Netanyahu sounds like a man whose mind is made up

There was little in the PM’s speech to AIPAC to suggest he is prepared to heed Obama’s plea for patience

David Horovitz

David Horovitz is the founding editor of The Times of Israel. He is the author of "Still Life with Bombers" (2004) and "A Little Too Close to God" (2000), and co-author of "Shalom Friend: The Life and Legacy of Yitzhak Rabin" (1996). He previously edited The Jerusalem Post (2004-2011) and The Jerusalem Report (1998-2004).

Prime Minister Benjamin Netanyahu with US President Barack Obama in the White House (photo credit: Amos Ben Gershom/GPO/FLASH90)
Prime Minister Benjamin Netanyahu with US President Barack Obama in the White House (photo credit: Amos Ben Gershom/GPO/FLASH90)

WASHINGTON — Early on Monday evening, Channel 2’s credible correspondent Udi Segal reported that he had been briefed by a senior American intelligence official to the effect that Israel has already made up its mind to attack Iran – unless there is a significant change in the Iranian nuclear drive in the coming weeks and months.

Sources in Netanyahu’s circle swiftly rubbished the notion, describing the story, with its doomsday predictions of regional and even world war, as a “scare tactic” – part of an effort by some in the American hierarchy to tie Israel’s hands.

Listening to Prime Minister Benjamin Netanyahu speaking to AIPAC later on Monday night, however, one could easily imagine that here was a leader whose mind was indeed made up, or very close to it, about the imminent imperative to act decisively to thwart Iran. The Channel 2 story, in the context of the prime minister’s strident remarks, did not sound risible at all.

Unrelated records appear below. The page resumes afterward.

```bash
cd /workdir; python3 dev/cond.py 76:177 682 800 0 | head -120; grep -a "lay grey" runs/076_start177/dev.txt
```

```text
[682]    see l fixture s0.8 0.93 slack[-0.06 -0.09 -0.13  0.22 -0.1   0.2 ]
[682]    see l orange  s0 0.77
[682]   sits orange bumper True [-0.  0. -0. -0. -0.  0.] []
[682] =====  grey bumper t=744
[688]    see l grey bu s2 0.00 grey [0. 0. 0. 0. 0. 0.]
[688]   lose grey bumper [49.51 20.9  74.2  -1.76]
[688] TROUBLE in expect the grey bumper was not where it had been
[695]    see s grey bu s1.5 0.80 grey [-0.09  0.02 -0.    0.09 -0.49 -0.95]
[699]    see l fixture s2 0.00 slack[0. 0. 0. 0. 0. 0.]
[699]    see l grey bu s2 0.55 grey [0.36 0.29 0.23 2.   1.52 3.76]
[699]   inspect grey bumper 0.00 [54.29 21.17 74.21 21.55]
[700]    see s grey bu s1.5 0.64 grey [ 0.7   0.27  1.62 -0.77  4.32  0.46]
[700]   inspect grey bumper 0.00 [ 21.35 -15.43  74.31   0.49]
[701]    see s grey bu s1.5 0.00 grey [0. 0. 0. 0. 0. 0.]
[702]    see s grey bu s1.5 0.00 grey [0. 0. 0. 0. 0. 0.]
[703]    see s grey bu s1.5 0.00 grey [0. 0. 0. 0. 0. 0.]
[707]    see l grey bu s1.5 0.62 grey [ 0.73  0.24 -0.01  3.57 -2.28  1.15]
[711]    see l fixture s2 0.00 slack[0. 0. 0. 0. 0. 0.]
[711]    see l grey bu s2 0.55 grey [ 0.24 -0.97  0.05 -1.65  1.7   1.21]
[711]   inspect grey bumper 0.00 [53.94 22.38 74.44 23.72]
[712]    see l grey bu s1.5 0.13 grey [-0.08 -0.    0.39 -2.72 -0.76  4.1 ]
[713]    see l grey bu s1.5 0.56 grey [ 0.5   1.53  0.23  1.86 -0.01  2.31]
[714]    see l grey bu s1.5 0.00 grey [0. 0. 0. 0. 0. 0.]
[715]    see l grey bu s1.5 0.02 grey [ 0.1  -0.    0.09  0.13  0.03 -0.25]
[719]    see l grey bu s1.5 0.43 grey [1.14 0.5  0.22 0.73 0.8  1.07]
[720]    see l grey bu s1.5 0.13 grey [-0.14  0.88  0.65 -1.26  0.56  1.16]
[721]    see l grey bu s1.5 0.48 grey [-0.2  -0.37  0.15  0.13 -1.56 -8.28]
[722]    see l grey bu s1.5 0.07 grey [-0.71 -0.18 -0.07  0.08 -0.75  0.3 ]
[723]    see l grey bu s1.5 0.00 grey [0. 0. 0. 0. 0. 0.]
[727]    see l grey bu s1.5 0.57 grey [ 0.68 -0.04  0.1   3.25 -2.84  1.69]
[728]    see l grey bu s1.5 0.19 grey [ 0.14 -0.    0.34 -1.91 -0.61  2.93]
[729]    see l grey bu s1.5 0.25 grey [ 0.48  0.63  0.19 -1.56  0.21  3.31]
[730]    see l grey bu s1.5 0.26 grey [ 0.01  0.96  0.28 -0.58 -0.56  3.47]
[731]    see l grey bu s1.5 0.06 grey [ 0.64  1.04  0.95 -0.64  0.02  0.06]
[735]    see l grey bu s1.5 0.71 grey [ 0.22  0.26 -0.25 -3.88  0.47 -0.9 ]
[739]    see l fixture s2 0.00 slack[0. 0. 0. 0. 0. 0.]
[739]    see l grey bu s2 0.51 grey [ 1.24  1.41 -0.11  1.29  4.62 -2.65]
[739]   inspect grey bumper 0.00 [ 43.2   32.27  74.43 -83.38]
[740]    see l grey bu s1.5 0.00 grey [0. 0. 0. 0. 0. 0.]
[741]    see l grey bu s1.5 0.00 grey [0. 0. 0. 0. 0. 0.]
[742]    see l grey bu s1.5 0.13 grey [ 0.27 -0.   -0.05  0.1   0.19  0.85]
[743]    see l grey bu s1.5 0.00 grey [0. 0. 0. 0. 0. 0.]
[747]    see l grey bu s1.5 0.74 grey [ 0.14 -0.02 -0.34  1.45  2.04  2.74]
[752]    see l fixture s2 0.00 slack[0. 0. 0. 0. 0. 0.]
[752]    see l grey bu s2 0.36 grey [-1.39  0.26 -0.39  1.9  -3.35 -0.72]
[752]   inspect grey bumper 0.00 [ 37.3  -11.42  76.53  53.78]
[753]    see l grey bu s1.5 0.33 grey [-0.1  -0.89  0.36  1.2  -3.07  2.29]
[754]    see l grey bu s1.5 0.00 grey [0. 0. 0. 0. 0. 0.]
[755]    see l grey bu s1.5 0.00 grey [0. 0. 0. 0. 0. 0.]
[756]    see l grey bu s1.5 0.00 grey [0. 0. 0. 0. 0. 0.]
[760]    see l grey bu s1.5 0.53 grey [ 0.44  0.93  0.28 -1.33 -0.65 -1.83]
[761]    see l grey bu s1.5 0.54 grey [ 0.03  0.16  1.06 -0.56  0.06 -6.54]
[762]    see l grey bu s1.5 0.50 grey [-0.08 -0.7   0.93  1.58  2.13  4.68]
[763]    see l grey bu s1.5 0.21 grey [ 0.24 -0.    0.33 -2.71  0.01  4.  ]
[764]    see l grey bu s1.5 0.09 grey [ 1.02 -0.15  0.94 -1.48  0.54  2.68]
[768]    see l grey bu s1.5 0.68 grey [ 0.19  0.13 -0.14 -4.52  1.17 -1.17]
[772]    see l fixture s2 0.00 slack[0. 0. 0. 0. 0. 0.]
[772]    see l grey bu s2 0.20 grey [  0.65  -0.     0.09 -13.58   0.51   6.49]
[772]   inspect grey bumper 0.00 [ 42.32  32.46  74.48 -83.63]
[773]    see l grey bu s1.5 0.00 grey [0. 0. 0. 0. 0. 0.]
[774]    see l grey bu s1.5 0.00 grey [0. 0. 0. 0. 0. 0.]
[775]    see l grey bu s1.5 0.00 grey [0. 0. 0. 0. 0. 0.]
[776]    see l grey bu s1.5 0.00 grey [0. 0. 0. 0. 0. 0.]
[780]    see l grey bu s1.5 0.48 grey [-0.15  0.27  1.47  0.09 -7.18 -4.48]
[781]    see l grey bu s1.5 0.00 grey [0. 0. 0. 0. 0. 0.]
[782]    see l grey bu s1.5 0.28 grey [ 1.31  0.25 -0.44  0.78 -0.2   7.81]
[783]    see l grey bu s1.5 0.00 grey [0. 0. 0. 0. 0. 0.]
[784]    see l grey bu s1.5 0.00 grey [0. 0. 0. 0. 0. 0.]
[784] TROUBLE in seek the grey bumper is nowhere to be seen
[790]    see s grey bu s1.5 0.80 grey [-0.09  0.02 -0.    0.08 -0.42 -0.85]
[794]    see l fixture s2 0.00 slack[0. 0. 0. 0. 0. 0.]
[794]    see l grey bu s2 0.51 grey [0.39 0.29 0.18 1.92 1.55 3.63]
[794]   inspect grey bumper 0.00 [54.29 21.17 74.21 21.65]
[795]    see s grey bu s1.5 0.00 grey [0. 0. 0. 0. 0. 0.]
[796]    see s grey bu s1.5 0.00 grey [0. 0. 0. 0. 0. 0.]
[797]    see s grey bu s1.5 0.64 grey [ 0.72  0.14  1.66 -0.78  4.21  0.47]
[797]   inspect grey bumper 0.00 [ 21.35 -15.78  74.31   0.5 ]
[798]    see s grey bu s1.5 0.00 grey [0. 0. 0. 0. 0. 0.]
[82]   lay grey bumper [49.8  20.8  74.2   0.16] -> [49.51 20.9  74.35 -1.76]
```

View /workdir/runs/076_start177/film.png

No one, Netanyahu told the vast audience, could afford to wait much longer. Sanctions were not working. And a nuclear Iran was an intolerable danger.

Netanyahu invoked the Holocaust – at some length. He recalled how the Allies had failed to attack the railway lines to Auschwitz at the height of World War II’s Nazi genocide, and how the Jewish people had been powerless. But 2012 was not 1944, he said. The difference was that, today, there is a state of Israel. “And the purpose of the Jewish state is to defend Jewish lives and to secure the Jewish future.”

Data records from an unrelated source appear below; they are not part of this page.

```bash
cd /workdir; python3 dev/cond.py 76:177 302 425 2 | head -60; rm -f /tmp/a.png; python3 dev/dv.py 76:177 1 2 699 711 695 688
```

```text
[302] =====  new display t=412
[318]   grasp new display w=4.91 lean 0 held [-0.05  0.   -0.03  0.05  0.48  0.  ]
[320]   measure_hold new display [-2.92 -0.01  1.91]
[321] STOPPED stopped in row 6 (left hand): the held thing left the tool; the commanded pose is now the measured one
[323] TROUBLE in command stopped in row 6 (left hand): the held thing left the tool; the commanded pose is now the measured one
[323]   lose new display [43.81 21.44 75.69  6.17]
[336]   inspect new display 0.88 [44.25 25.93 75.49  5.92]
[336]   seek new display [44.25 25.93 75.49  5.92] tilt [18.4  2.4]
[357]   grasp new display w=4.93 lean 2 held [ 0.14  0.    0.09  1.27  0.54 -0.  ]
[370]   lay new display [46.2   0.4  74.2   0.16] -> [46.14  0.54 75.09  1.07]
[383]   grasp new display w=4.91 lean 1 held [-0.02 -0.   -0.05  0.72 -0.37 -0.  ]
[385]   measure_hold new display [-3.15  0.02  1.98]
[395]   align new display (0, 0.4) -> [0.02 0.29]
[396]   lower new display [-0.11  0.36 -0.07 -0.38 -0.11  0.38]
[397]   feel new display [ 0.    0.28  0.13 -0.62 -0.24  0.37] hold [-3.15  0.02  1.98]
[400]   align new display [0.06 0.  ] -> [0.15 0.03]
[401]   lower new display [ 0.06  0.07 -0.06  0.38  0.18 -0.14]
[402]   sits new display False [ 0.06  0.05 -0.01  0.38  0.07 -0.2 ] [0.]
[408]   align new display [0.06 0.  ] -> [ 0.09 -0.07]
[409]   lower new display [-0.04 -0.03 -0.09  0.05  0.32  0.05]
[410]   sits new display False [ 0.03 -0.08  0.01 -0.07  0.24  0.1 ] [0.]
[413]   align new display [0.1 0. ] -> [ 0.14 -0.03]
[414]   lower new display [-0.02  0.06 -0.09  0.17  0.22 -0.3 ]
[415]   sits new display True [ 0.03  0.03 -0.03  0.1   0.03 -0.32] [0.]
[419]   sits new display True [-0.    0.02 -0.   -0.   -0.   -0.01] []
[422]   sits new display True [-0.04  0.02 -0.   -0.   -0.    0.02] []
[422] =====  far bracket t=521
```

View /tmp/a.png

“Never again,” he said, using those most potent of words – never again would the Jewish people be powerless. His voice, uncharacteristically, almost broke at this point.

Netanyahu has been accused by his critics over the years of being disingenuous, of being a master of manipulation, of making articulate presentations with little substance behind them. In this speech, he did not sound like he was being manipulative. He sounded like a man who feels the weight of obligation to protect the Jewish people from another genocidal regime. And as long as I am prime minister, he said, “I will never let my people live in the shadow of annihilation.”

It is anyone’s guess what the regime in Tehran will make of this address. For its part, the US administration will have heard almost nothing in it to suggest that the prime minister is in patient mode, prepared to heed President Barack Obama’s appeal, delivered in this same venue on Sunday, to give a little more time for diplomacy and sanctions to have their impact.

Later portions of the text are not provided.